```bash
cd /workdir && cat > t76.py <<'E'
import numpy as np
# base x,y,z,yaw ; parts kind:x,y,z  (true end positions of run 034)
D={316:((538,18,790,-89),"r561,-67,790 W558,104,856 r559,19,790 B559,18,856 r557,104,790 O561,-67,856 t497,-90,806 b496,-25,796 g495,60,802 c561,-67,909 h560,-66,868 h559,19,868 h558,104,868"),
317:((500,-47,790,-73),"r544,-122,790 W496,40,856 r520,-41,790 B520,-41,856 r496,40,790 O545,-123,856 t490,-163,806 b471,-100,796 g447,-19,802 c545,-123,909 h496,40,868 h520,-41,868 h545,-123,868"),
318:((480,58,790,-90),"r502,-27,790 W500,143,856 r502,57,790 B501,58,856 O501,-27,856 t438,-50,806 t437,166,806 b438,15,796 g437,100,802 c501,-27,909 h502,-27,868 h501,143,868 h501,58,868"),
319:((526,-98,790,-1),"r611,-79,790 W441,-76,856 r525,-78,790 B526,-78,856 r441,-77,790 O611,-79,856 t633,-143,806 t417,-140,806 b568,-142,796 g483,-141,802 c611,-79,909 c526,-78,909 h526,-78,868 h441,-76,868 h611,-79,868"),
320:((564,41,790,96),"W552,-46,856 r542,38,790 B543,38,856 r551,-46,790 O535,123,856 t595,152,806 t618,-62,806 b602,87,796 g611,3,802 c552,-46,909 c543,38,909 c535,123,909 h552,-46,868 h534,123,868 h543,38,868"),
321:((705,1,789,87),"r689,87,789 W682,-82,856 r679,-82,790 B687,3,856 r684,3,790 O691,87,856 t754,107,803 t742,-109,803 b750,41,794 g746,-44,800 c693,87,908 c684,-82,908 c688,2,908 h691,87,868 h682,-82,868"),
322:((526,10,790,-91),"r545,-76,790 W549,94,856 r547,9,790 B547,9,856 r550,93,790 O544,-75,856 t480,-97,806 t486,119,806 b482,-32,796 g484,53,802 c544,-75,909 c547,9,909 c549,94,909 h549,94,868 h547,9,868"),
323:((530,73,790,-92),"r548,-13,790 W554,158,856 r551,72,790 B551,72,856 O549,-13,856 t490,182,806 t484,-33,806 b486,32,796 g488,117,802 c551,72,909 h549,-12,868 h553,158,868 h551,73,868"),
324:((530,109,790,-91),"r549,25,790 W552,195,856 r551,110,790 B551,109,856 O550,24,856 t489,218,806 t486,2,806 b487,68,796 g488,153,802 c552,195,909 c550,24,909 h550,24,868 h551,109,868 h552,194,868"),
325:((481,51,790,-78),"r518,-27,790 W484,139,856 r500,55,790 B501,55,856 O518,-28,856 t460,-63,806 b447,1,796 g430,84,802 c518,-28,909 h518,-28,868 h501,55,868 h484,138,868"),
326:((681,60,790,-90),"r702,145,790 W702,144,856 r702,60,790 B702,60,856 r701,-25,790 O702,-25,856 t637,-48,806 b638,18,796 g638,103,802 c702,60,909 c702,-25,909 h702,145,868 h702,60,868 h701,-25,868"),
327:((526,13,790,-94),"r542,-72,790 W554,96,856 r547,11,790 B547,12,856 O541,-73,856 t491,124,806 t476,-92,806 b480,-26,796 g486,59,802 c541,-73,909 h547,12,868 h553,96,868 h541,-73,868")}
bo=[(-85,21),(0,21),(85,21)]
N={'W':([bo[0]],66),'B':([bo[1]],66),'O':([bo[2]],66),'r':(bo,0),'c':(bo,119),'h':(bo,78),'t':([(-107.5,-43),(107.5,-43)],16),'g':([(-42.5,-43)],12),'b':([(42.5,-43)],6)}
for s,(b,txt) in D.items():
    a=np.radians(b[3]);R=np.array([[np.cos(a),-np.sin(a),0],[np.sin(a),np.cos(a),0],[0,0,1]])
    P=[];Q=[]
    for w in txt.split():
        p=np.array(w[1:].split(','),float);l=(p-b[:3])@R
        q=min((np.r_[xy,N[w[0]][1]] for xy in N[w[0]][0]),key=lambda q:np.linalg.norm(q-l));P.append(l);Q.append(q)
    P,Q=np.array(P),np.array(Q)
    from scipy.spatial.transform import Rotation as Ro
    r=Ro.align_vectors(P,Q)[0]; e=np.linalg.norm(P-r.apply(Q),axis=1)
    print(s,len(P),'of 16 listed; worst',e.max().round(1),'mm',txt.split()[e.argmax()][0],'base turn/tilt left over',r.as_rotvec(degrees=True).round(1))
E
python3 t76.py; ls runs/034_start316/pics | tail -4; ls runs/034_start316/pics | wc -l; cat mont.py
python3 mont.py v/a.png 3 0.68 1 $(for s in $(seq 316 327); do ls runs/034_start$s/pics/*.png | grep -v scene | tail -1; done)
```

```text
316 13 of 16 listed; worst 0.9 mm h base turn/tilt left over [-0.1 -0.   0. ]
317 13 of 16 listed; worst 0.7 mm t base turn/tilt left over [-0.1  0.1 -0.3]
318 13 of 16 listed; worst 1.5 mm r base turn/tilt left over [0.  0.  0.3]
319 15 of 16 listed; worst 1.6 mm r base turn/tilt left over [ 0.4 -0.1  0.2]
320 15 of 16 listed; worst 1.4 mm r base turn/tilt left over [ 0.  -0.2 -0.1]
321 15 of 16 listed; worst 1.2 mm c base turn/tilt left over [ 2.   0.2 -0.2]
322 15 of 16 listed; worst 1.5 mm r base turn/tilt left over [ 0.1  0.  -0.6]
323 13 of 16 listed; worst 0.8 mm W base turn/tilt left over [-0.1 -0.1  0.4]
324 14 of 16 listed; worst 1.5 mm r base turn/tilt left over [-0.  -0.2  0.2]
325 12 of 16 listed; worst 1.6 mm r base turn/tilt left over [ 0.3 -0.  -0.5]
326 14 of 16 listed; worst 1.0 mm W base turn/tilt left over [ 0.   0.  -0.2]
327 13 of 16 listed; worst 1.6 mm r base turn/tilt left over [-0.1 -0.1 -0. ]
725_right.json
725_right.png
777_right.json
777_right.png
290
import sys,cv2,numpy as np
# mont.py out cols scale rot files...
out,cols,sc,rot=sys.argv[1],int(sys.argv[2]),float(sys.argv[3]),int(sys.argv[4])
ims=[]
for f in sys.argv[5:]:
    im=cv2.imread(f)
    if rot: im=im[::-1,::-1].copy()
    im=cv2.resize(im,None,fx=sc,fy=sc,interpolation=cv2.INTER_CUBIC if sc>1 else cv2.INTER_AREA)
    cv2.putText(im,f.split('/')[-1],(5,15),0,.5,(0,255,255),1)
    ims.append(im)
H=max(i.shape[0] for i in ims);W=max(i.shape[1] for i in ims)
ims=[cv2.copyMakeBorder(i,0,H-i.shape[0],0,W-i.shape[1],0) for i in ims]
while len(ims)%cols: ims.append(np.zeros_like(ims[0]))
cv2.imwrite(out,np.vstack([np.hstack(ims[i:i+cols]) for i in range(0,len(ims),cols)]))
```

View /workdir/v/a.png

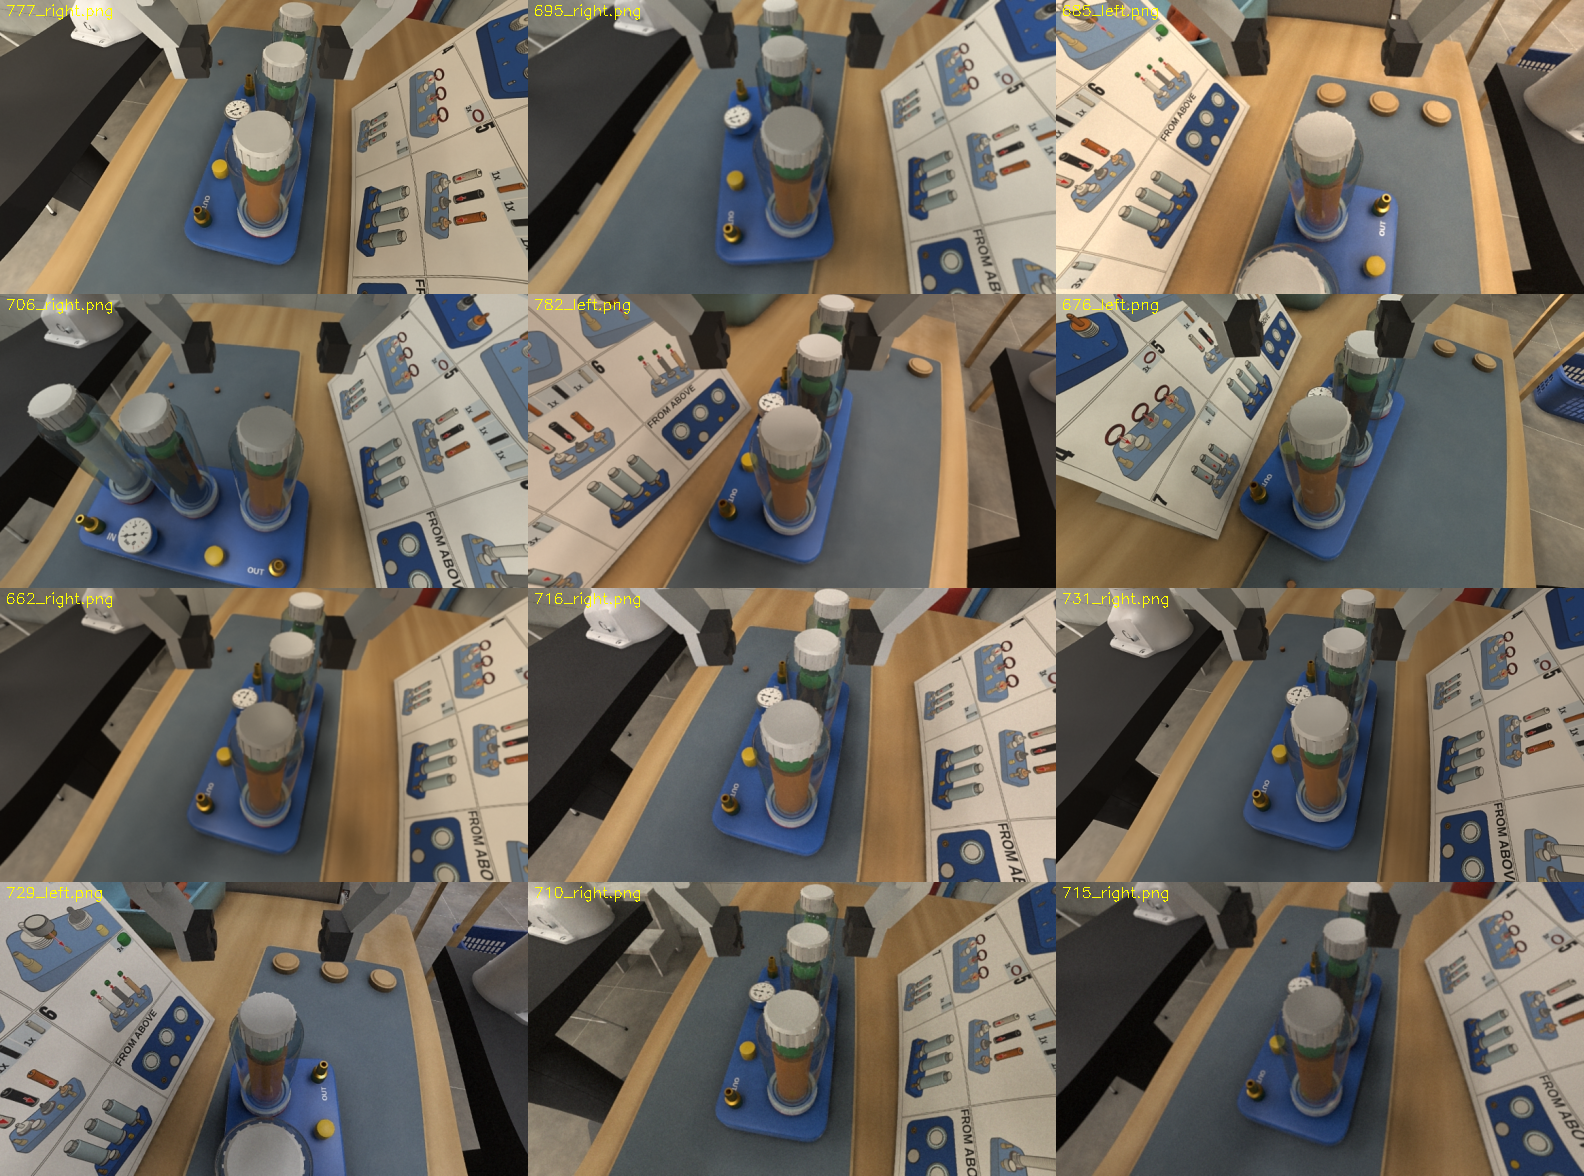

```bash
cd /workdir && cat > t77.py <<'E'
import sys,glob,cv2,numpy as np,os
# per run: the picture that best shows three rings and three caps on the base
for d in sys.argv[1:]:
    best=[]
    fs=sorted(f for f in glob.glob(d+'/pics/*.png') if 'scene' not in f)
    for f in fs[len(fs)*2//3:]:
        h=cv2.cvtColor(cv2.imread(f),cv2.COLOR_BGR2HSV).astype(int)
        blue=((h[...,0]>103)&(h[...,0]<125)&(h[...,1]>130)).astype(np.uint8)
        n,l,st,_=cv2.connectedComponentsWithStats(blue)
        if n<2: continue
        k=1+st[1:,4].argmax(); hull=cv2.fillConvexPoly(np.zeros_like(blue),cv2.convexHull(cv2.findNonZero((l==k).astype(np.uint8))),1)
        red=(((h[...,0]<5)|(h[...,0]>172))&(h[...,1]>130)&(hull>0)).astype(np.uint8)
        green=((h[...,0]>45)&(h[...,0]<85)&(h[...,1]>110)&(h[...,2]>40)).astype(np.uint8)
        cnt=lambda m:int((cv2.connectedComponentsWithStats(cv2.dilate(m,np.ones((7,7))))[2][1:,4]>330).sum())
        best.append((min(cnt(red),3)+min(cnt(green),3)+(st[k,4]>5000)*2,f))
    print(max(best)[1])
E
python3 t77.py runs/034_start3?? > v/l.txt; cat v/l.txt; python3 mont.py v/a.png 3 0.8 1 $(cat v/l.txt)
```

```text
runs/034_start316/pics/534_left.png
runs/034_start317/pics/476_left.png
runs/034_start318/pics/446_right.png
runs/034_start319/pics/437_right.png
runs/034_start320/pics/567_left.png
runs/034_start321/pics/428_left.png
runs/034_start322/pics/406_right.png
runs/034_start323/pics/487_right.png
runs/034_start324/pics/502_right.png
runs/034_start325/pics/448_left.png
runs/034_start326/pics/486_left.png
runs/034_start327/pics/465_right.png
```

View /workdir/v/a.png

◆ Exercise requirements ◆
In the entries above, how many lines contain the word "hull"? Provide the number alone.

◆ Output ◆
2